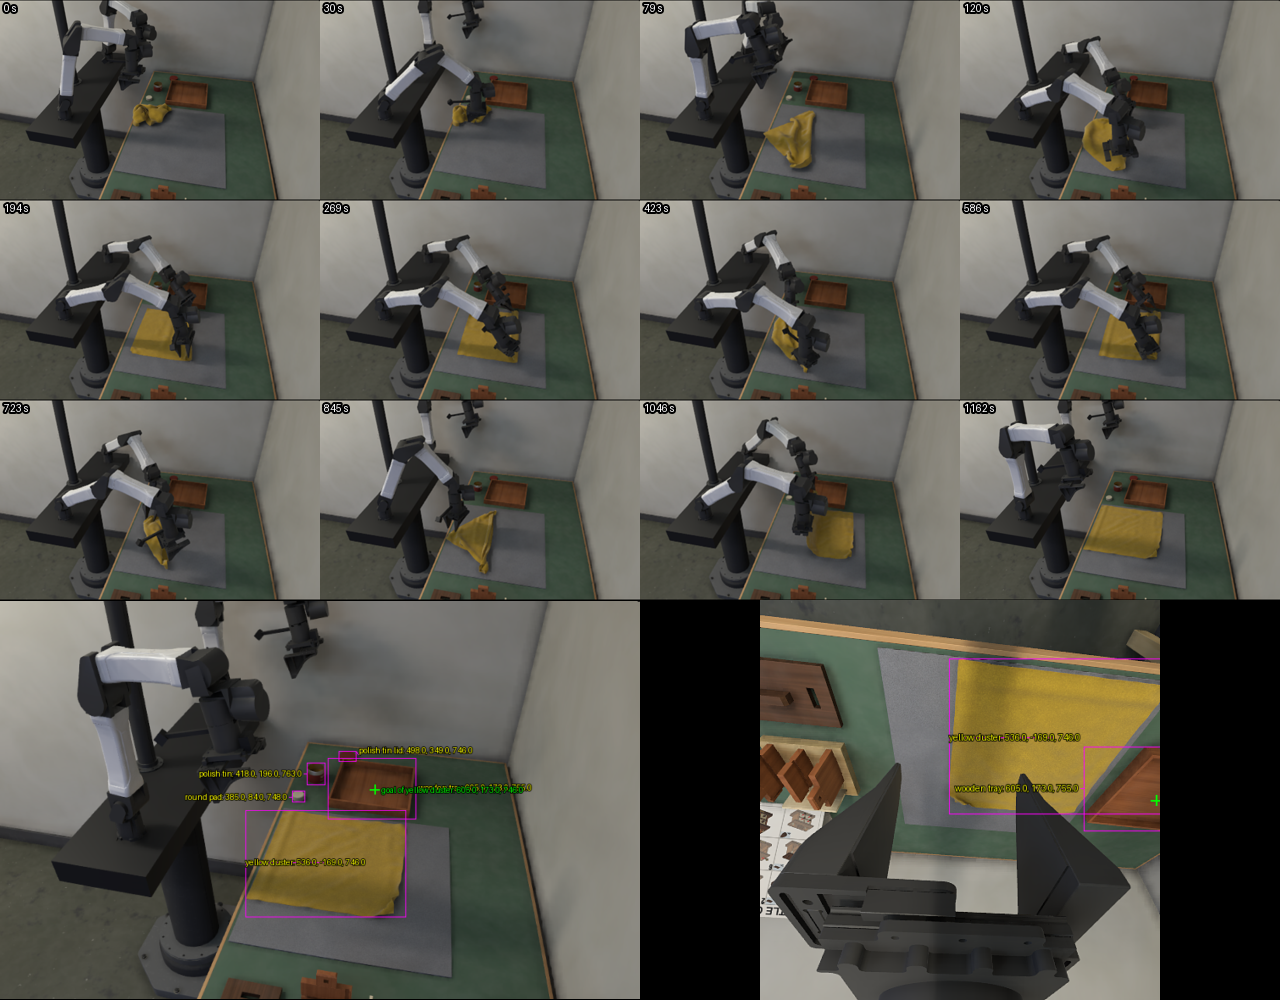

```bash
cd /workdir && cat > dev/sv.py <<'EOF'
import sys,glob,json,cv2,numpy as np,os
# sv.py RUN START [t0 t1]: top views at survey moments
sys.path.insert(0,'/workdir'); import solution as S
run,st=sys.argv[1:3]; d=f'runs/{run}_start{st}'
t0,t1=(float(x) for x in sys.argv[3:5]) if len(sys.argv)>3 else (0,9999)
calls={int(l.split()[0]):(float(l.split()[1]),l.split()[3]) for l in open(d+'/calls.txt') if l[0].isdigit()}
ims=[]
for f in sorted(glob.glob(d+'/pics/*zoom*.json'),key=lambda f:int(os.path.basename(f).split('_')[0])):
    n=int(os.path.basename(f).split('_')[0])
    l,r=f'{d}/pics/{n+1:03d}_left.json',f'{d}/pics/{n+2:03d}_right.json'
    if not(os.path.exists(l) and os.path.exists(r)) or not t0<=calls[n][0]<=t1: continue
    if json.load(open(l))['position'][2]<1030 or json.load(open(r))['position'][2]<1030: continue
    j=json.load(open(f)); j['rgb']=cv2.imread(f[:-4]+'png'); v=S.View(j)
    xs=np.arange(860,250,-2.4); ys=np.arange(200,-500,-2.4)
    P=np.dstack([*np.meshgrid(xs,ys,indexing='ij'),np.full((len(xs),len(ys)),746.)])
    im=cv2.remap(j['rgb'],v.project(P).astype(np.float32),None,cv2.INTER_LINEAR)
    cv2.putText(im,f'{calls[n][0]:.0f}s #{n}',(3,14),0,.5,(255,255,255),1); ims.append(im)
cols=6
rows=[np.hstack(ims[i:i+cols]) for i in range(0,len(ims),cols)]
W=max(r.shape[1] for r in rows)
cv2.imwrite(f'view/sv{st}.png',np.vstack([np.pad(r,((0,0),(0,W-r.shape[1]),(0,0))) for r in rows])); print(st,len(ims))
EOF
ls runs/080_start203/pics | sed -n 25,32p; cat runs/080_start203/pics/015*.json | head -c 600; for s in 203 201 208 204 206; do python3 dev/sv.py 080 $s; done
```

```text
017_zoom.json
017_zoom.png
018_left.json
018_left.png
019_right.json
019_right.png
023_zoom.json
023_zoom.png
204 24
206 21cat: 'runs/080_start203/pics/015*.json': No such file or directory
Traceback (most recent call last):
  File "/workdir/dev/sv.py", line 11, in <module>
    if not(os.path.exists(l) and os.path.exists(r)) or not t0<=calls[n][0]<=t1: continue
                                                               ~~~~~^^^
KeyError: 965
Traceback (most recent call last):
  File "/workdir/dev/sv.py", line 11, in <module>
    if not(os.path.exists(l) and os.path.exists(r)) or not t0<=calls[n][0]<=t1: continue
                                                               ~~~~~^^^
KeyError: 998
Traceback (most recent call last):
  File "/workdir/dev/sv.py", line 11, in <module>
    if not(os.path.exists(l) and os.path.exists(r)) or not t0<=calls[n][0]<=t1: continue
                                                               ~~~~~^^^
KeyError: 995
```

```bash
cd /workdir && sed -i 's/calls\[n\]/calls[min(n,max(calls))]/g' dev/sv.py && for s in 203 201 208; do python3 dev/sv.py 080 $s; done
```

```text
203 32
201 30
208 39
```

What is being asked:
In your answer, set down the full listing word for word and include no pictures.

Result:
```bash
cd /workdir && cat > dev/sv.py <<'EOF'
import sys,glob,json,cv2,numpy as np,os
# sv.py RUN START [t0 t1]: top views at survey moments
sys.path.insert(0,'/workdir'); import solution as S
run,st=sys.argv[1:3]; d=f'runs/{run}_start{st}'
t0,t1=(float(x) for x in sys.argv[3:5]) if len(sys.argv)>3 else (0,9999)
calls={int(l.split()[0]):(float(l.split()[1]),l.split()[3]) for l in open(d+'/calls.txt') if l[0].isdigit()}
ims=[]
for f in sorted(glob.glob(d+'/pics/*zoom*.json'),key=lambda f:int(os.path.basename(f).split('_')[0])):
    n=int(os.path.basename(f).split('_')[0])
    l,r=f'{d}/pics/{n+1:03d}_left.json',f'{d}/pics/{n+2:03d}_right.json'
    if not(os.path.exists(l) and os.path.exists(r)) or not t0<=calls[n][0]<=t1: continue
    if json.load(open(l))['position'][2]<1030 or json.load(open(r))['position'][2]<1030: continue
    j=json.load(open(f)); j['rgb']=cv2.imread(f[:-4]+'png'); v=S.View(j)
    xs=np.arange(860,250,-2.4); ys=np.arange(200,-500,-2.4)
    P=np.dstack([*np.meshgrid(xs,ys,indexing='ij'),np.full((len(xs),len(ys)),746.)])
    im=cv2.remap(j['rgb'],v.project(P).astype(np.float32),None,cv2.INTER_LINEAR)
    cv2.putText(im,f'{calls[n][0]:.0f}s #{n}',(3,14),0,.5,(255,255,255),1); ims.append(im)
cols=6
rows=[np.hstack(ims[i:i+cols]) for i in range(0,len(ims),cols)]
W=max(r.shape[1] for r in rows)
cv2.imwrite(f'view/sv{st}.png',np.vstack([np.pad(r,((0,0),(0,W-r.shape[1]),(0,0))) for r in rows])); print(st,len(ims))
EOF
ls runs/080_start203/pics | sed -n 25,32p; cat runs/080_start203/pics/015*.json | head -c 600; for s in 203 201 208 204 206; do python3 dev/sv.py 080 $s; done
```

```text
017_zoom.json
017_zoom.png
018_left.json
018_left.png
019_right.json
019_right.png
023_zoom.json
023_zoom.png
204 24
206 21cat: 'runs/080_start203/pics/015*.json': No such file or directory
Traceback (most recent call last):
  File "/workdir/dev/sv.py", line 11, in <module>
    if not(os.path.exists(l) and os.path.exists(r)) or not t0<=calls[n][0]<=t1: continue
                                                               ~~~~~^^^
KeyError: 965
Traceback (most recent call last):
  File "/workdir/dev/sv.py", line 11, in <module>
    if not(os.path.exists(l) and os.path.exists(r)) or not t0<=calls[n][0]<=t1: continue
                                                               ~~~~~^^^
KeyError: 998
Traceback (most recent call last):
  File "/workdir/dev/sv.py", line 11, in <module>
    if not(os.path.exists(l) and os.path.exists(r)) or not t0<=calls[n][0]<=t1: continue
                                                               ~~~~~^^^
KeyError: 995
```

```bash
cd /workdir && sed -i 's/calls\[n\]/calls[min(n,max(calls))]/g' dev/sv.py && for s in 203 201 208; do python3 dev/sv.py 080 $s; done
```

```text
203 32
201 30
208 39
```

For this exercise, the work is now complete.